『激しさのハクソーリッジ。静寂のハイドリヒを撃て!』
第二次世界大戦下のチェコはナチスに占領されていた。イギリスに亡命していた軍人のヨゼフとヤンはナチス親衛隊大将のハイドリヒ暗殺の為に潜入するのだった…
新宿武蔵野館で鑑賞したんですがお盆休みとはいえ平日にも、かかわらず満席。前回も次回も満席でした。もうちょい大きなシネコンでかかってもイイと思うのですが。

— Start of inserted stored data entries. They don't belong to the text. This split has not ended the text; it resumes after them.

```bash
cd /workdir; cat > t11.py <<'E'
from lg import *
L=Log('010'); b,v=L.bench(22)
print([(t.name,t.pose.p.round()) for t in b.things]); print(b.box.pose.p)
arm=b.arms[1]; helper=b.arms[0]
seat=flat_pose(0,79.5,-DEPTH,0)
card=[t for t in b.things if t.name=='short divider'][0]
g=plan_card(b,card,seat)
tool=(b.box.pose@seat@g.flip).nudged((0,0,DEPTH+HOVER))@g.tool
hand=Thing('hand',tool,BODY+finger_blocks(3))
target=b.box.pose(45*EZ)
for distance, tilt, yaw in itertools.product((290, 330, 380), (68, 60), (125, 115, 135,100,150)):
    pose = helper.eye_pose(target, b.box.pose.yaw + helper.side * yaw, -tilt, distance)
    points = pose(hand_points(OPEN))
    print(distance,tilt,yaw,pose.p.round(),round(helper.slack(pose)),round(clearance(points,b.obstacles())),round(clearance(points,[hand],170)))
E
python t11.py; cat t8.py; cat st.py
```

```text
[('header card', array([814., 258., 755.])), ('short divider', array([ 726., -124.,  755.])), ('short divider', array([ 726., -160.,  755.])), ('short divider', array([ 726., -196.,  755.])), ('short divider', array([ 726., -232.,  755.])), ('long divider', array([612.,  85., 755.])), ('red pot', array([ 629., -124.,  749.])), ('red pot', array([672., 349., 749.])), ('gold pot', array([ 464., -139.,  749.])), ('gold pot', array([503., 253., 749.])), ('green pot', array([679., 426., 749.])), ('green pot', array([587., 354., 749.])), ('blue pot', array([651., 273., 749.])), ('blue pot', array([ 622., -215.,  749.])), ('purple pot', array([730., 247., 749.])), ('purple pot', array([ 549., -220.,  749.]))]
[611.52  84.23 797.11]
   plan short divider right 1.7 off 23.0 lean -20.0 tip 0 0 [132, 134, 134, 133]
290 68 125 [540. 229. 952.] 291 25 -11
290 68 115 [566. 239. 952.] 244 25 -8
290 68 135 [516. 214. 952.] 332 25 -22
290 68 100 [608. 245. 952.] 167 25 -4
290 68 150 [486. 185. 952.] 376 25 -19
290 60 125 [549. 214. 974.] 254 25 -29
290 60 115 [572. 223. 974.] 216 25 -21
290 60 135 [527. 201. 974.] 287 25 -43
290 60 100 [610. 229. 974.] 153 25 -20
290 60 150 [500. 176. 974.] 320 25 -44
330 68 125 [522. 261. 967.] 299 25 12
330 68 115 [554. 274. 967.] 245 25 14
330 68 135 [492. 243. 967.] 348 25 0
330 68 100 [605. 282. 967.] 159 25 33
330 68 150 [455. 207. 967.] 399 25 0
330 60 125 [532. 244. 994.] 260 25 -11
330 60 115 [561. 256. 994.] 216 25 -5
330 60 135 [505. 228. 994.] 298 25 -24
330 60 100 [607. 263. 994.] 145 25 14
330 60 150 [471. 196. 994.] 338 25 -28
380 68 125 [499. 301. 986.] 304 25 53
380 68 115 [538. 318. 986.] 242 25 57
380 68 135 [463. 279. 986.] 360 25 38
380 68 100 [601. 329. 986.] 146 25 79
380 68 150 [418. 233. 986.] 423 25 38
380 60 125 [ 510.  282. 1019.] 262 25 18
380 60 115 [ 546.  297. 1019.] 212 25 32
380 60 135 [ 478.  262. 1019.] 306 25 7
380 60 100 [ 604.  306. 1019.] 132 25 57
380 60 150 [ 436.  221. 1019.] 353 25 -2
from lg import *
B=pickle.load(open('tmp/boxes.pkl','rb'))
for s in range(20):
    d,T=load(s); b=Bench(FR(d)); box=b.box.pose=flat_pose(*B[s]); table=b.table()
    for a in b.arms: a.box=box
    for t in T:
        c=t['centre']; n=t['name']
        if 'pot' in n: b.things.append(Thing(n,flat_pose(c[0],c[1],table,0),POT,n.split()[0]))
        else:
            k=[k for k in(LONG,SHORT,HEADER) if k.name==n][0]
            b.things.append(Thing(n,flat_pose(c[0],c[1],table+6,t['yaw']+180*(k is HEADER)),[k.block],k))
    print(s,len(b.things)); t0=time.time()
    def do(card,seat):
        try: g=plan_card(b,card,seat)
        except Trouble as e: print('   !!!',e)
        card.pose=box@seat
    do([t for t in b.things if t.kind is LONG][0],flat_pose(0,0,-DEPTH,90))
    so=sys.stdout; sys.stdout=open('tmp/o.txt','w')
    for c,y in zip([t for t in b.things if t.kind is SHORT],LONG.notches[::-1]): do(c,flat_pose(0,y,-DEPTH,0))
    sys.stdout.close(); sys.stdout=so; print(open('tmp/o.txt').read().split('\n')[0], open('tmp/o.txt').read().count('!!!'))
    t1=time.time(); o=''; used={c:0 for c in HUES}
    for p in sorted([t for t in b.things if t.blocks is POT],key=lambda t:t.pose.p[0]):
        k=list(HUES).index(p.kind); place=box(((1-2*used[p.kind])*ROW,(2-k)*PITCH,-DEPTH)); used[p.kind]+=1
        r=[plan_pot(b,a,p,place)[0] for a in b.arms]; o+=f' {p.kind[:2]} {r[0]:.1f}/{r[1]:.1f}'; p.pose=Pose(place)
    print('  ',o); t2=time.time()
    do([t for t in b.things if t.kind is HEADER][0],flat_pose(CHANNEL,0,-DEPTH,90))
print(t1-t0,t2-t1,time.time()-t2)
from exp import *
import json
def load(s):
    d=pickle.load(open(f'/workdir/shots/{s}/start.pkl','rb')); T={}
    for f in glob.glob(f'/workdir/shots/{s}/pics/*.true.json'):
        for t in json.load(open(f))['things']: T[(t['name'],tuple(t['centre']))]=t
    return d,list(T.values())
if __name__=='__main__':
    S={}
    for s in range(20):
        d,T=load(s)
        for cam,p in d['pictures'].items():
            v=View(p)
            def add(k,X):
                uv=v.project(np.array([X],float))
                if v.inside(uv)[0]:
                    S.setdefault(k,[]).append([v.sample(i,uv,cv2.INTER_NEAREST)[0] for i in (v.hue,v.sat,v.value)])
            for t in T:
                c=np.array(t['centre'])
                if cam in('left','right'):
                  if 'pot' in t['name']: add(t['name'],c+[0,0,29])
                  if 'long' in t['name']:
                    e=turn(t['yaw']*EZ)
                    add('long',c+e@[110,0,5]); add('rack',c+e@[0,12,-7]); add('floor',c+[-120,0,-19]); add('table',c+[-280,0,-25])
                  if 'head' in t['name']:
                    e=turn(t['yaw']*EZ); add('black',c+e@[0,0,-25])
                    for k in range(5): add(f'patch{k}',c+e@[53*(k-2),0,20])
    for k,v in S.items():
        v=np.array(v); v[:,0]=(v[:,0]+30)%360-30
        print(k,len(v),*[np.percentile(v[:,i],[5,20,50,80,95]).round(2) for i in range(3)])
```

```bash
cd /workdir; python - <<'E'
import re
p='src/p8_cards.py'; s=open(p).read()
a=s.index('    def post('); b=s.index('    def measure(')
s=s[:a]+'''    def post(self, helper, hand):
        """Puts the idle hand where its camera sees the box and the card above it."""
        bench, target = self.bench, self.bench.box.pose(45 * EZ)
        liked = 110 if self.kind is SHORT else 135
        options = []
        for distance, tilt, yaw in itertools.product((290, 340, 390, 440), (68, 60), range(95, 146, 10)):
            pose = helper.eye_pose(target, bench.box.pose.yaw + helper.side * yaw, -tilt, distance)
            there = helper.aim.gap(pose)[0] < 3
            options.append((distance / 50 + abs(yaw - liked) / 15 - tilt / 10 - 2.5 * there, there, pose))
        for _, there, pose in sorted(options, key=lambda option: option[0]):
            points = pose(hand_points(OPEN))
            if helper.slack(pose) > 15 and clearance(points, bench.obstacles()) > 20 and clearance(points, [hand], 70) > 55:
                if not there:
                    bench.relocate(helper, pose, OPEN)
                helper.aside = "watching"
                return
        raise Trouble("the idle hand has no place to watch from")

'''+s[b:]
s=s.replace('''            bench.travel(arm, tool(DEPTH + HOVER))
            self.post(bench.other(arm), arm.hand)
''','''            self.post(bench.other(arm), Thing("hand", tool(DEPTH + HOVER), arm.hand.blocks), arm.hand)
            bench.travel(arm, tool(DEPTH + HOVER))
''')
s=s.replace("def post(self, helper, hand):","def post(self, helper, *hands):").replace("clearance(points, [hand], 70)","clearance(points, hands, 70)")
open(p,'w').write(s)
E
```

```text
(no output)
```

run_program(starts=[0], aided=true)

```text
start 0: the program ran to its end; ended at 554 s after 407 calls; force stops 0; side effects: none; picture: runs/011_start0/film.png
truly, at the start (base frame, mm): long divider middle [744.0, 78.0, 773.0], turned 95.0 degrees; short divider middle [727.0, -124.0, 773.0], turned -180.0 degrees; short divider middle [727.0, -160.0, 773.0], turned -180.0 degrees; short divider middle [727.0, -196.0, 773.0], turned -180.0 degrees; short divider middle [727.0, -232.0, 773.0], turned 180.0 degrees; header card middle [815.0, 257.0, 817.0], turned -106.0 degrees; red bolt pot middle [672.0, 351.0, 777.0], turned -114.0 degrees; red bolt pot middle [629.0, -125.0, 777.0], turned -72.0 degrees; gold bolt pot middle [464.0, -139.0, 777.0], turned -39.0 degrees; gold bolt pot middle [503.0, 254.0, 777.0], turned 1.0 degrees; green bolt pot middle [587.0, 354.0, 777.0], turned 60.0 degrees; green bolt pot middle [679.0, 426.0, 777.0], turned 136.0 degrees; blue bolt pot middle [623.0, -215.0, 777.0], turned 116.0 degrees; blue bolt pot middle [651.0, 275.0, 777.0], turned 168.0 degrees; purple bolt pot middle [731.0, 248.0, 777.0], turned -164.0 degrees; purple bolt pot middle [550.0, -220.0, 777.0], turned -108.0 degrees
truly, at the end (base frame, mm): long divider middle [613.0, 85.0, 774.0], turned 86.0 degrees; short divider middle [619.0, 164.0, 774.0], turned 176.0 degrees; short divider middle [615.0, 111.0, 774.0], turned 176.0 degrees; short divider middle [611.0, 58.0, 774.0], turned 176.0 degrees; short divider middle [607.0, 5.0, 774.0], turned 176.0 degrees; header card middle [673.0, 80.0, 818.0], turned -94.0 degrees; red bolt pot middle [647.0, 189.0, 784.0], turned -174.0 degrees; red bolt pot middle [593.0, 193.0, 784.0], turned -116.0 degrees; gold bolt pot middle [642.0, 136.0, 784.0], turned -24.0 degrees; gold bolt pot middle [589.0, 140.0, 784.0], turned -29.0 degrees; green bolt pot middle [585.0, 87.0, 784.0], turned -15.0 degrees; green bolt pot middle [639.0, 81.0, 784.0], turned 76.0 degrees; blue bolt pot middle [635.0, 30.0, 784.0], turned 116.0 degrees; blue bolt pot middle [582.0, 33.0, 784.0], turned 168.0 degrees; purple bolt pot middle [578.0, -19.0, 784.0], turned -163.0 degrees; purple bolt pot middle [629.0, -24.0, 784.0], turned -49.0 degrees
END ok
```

冒頭はモノクロの資料映像から始まる。そして映画に入っていく。すると映像は少し黄色がかった映像が全篇で映し出されている。コレが当時の世界観を映し出してるのを大きく影響してて良かった。占領されている街並みの緊張感や生々しさが映し出されている。
撮影カメラにデジタルではなく16ミリで撮影し。監督自ら撮影監督、カメラマンを兼任するほど画作りにこだわった。手持ちカメラで撮影も多く、臨場感というかドキュメンタリー感があって良かった。
この印象は「スポットライト」の時にも同じように感じたモノだったが映像の粗さが歴史を語っていて、さらにブラッシュアップされたような感じに受けた。
主演の2人は素晴らしい。任務に興じることで狂気に囚われているヨゼフを演じたキリアン・マーフィ。任務に希望を見出しながらも人並みの幸せに惹かれてしまうヤンを演じたジェイミー・ドーナン。
他にも俳優陣の演技は皆、素晴らしかった。特にトビー・ジョーンズなんかはお気に入りです。「ミスト」の店長役とか大好き。今回も良かった。
キリアン・マーフィーは演技がじゃなく、見てて痛々しくなるくらいのキャラで凄く良かった。この後、同じ第二次大戦を描いた「ダンケルク」にも出演するので凄く楽しみ。
「ハクソーリッジ」の様な見た目の激しさではなく内面の激しさを描いたのが、この「ハイドリヒを撃て」でした。
ナチスの横暴に、いつかはと思いながら耐える姿。その酷さが増すたびに内なる炎を燃やすのが見ていて感じられる。そして、残虐さが際立ちがちなナチスの狡猾さを描いていたのも良かった。短いシーンながら拷問のシーンは、ナチスの怖さが描かれていたし。拷問された顔とかを見てギョッとなるくらいだ。
ラストの教会の戦闘シーンの迫力や緊張感はそれこそ「ハクソーリッジ」に並ぶくらいだった。
そしてラストの展開は、やはり「ハクソーリッジ」と対になるように違う意味で救いがあったのにも感動しました。
「ダンケルク」の前にこの作品を見るのは如何でしょうか。オススメです。